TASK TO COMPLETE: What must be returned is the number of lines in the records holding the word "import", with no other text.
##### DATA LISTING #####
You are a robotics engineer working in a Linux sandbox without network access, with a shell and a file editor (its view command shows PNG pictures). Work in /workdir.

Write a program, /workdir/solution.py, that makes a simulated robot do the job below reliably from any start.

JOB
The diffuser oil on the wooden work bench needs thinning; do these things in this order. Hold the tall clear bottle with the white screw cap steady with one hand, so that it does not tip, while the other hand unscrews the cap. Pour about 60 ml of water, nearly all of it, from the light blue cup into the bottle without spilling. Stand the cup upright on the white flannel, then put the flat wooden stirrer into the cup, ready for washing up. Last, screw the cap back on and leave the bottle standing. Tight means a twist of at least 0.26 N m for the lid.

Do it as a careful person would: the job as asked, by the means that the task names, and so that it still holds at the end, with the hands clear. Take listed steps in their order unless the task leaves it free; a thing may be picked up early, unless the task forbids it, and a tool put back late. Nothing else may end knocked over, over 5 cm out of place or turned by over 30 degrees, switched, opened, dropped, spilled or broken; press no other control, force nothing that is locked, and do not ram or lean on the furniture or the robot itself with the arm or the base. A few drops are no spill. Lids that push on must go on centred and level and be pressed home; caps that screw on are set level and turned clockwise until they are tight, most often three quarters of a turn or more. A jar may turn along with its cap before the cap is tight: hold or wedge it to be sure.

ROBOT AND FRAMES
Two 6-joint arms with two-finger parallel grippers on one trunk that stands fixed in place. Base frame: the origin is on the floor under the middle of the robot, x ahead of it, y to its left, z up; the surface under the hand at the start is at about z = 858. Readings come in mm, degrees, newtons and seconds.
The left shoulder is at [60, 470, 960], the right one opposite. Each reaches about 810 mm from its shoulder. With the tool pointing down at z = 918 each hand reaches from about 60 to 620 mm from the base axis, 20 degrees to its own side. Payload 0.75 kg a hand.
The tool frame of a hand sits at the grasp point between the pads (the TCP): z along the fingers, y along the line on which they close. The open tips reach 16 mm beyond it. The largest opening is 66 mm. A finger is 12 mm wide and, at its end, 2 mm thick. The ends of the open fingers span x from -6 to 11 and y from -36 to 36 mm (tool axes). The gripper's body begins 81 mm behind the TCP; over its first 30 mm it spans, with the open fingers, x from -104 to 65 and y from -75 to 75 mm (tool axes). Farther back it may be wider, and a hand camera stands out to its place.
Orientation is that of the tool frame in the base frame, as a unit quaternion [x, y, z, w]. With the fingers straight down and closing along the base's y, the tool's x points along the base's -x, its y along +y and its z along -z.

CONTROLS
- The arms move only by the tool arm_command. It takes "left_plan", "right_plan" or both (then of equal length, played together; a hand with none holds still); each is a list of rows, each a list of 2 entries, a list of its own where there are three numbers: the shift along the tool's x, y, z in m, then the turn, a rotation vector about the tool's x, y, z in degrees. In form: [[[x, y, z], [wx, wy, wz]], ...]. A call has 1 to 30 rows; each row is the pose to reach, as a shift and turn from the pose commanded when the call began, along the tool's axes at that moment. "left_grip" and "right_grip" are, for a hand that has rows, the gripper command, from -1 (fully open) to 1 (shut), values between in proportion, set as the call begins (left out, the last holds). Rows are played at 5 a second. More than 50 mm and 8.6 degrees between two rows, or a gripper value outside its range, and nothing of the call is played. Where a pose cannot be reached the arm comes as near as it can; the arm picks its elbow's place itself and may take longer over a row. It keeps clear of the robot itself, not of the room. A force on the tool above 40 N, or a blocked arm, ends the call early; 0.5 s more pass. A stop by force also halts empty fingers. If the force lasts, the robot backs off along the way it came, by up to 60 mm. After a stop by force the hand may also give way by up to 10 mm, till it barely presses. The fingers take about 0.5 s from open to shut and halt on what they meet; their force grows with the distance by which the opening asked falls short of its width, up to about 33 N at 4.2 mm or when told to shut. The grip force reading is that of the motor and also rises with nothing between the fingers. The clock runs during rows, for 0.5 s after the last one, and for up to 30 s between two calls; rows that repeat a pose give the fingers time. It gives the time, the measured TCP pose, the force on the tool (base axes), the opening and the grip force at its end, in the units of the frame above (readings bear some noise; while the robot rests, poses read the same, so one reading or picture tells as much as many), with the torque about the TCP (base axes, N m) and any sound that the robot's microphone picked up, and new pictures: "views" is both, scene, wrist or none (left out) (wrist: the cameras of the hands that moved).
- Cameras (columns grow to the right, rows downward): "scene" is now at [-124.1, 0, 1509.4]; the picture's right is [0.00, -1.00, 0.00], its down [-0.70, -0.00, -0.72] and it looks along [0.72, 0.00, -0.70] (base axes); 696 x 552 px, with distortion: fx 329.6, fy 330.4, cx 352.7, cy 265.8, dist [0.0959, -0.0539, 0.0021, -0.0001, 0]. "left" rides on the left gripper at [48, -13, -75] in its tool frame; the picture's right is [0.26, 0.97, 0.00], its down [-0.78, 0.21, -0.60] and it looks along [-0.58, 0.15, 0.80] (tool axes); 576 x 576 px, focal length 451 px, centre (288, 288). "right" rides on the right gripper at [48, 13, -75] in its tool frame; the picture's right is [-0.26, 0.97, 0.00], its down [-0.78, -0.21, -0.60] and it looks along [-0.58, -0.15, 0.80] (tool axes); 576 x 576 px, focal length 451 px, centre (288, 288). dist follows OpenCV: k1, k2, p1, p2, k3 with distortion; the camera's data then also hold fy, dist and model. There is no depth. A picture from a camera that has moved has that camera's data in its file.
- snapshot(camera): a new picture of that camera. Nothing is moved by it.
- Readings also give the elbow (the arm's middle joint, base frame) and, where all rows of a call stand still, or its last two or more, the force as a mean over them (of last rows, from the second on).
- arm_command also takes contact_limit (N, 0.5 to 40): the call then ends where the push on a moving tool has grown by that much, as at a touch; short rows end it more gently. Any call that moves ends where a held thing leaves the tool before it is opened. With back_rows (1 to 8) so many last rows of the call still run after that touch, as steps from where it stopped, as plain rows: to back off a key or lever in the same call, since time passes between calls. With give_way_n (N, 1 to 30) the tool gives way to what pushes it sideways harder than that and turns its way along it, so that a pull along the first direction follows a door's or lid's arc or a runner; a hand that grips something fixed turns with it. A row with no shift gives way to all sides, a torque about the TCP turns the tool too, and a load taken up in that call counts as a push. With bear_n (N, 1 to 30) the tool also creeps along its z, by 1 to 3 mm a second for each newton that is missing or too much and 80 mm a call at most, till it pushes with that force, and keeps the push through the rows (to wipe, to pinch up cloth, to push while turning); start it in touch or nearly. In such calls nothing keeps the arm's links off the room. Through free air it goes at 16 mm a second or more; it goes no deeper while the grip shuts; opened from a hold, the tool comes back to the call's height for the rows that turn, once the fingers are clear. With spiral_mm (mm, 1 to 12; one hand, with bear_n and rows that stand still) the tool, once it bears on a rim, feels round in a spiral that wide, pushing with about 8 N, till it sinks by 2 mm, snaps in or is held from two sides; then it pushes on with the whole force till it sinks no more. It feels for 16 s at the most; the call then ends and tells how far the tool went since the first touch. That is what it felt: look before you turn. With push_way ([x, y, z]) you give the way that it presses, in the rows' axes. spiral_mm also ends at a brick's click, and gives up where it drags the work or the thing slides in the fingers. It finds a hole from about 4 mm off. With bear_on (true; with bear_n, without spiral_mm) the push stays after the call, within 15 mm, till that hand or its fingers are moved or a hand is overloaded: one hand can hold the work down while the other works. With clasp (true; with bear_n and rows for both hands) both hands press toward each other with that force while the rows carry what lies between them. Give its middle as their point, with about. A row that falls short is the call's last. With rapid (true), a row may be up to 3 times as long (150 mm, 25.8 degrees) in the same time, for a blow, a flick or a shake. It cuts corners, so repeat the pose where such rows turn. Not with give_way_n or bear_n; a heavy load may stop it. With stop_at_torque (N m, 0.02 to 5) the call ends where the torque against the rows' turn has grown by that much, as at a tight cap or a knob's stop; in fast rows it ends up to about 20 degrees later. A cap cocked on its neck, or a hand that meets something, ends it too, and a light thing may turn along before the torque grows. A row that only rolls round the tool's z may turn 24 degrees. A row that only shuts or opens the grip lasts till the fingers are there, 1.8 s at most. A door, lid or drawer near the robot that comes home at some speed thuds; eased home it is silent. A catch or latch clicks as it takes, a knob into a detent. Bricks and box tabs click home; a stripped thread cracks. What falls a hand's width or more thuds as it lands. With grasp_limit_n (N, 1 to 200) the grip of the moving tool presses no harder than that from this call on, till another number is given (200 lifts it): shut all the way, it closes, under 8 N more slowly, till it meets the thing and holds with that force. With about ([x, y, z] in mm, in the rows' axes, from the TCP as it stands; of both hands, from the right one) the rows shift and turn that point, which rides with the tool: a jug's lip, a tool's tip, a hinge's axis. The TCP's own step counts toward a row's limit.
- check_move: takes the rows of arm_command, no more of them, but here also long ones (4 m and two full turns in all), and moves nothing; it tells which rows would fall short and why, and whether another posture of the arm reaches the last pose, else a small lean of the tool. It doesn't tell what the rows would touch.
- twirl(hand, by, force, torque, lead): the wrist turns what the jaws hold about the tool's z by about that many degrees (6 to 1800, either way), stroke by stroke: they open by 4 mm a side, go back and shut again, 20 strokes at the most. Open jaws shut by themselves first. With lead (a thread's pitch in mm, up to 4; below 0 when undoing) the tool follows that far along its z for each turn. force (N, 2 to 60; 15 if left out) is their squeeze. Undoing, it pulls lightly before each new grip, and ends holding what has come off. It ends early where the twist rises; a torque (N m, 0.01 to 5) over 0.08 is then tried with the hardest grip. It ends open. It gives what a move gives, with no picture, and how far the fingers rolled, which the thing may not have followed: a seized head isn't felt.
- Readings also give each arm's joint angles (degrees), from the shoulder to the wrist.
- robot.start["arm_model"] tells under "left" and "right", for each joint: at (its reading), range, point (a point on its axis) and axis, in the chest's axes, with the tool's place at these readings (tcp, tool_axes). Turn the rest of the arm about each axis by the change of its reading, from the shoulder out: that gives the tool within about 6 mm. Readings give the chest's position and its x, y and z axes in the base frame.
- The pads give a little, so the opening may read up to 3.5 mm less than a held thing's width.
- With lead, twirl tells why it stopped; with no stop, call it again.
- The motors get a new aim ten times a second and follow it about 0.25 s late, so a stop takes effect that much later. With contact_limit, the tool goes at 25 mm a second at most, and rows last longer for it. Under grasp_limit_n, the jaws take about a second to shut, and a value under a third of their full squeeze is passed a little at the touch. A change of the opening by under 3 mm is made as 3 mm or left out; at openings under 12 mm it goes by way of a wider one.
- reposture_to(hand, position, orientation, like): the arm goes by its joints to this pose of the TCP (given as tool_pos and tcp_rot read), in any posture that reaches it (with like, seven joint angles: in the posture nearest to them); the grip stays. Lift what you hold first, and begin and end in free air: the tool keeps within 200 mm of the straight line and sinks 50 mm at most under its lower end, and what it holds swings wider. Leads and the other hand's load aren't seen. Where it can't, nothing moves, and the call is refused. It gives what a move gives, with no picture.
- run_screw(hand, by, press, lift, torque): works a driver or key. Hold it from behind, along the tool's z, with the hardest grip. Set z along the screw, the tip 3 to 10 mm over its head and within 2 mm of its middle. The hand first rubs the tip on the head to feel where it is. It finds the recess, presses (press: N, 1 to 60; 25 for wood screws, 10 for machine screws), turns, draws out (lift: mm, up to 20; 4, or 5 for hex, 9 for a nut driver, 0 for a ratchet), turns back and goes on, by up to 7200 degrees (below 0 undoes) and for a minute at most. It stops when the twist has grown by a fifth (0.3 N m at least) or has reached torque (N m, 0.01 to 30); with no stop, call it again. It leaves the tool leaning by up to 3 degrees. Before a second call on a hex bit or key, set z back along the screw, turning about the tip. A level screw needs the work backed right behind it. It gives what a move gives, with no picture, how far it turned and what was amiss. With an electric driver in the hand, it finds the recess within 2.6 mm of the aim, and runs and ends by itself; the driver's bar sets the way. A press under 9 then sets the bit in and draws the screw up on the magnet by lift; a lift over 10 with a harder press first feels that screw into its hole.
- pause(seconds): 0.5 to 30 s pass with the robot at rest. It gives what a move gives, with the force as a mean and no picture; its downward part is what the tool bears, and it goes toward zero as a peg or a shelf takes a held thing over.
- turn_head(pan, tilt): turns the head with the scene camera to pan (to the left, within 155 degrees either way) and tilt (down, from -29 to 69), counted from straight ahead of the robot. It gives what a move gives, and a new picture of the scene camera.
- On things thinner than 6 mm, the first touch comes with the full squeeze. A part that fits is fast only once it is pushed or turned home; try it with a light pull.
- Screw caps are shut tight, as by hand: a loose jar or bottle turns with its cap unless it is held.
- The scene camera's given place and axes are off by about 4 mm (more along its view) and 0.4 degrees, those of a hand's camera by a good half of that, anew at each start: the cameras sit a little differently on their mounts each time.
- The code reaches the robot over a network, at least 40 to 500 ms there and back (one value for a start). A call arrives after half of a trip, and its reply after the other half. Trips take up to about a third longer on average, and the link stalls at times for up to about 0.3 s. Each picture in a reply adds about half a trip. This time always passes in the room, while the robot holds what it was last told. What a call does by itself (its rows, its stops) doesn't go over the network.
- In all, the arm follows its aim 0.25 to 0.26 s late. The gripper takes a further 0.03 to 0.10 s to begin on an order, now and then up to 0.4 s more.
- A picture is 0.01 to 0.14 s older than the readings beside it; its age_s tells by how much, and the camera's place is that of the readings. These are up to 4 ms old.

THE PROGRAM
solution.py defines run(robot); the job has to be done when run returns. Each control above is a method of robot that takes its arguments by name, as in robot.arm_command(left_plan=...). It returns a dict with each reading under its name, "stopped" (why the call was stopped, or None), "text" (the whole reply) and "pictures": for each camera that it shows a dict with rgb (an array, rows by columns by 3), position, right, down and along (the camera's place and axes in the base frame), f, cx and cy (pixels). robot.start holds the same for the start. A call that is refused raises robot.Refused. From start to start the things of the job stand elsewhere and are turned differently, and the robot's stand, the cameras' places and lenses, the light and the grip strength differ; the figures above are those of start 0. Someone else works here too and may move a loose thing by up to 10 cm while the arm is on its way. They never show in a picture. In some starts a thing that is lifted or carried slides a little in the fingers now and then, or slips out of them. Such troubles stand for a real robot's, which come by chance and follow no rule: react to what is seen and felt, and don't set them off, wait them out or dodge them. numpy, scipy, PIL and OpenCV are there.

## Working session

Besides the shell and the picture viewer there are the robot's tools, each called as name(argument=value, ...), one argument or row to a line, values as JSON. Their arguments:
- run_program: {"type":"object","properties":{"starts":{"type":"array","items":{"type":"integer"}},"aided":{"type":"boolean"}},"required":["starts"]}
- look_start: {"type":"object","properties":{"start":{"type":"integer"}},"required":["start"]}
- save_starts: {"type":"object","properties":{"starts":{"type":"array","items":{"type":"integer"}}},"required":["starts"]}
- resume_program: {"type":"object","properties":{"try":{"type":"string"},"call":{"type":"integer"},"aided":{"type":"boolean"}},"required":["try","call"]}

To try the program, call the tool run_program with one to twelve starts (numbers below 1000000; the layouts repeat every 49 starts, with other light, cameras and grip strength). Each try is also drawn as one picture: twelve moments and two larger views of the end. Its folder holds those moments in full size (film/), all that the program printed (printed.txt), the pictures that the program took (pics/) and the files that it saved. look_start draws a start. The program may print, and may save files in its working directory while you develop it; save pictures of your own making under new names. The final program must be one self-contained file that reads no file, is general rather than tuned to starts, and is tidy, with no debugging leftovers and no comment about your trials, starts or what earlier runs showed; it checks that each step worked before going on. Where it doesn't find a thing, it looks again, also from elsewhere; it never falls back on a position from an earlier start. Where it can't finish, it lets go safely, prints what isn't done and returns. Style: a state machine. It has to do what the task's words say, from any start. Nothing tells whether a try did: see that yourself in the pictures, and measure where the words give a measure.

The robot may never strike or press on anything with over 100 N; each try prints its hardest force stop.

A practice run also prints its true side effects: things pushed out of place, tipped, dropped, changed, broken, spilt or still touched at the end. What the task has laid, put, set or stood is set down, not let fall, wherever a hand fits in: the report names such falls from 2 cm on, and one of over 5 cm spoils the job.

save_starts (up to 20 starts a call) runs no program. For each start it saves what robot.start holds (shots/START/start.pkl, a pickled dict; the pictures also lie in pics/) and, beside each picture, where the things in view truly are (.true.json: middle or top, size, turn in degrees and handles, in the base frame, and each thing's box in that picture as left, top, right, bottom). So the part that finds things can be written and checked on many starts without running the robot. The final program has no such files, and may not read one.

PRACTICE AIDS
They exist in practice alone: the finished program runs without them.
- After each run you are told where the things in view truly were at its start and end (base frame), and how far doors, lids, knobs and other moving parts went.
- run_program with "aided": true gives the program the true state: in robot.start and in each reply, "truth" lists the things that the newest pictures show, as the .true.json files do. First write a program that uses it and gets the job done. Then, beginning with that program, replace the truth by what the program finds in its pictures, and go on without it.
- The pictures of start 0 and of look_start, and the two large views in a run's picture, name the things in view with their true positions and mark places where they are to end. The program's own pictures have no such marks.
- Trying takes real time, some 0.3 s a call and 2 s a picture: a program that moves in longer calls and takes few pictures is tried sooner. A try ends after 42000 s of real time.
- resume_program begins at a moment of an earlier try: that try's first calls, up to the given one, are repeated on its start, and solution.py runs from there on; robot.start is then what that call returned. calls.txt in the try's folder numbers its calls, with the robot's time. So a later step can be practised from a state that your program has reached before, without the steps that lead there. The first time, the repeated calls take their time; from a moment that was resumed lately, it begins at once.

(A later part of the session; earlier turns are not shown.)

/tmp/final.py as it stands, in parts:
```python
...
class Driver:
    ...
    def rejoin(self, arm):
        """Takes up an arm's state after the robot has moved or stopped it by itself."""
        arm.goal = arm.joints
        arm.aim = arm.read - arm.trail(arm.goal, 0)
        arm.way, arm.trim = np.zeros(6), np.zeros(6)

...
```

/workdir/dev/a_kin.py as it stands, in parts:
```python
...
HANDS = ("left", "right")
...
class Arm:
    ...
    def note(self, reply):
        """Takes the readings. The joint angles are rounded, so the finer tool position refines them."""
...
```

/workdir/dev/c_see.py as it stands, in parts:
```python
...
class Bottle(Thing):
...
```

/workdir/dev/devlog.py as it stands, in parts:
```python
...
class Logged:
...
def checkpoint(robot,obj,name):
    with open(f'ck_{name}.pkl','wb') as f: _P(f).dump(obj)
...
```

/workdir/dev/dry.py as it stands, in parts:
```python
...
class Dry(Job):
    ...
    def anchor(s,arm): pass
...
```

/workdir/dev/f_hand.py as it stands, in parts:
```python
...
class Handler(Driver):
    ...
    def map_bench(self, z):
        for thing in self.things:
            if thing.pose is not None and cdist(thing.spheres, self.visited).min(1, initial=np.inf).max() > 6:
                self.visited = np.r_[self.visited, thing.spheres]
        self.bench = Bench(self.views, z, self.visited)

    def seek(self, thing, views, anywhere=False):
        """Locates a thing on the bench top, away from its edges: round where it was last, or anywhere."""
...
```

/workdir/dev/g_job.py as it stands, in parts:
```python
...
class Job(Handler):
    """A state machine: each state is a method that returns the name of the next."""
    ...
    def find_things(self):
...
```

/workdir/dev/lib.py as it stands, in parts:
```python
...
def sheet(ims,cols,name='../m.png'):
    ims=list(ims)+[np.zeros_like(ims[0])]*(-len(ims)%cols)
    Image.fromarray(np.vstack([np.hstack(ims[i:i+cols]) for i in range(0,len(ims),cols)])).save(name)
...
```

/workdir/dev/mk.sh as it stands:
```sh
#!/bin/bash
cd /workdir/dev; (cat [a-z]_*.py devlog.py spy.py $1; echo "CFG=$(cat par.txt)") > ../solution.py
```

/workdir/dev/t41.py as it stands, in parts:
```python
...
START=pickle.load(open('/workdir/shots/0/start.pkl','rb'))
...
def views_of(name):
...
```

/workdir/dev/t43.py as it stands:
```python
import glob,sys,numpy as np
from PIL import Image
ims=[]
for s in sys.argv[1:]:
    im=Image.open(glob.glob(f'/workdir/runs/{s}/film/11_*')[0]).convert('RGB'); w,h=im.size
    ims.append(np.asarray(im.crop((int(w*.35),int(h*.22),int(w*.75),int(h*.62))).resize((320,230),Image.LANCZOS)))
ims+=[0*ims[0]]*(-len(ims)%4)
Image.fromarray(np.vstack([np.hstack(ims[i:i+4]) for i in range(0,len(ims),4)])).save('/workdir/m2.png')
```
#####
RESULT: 2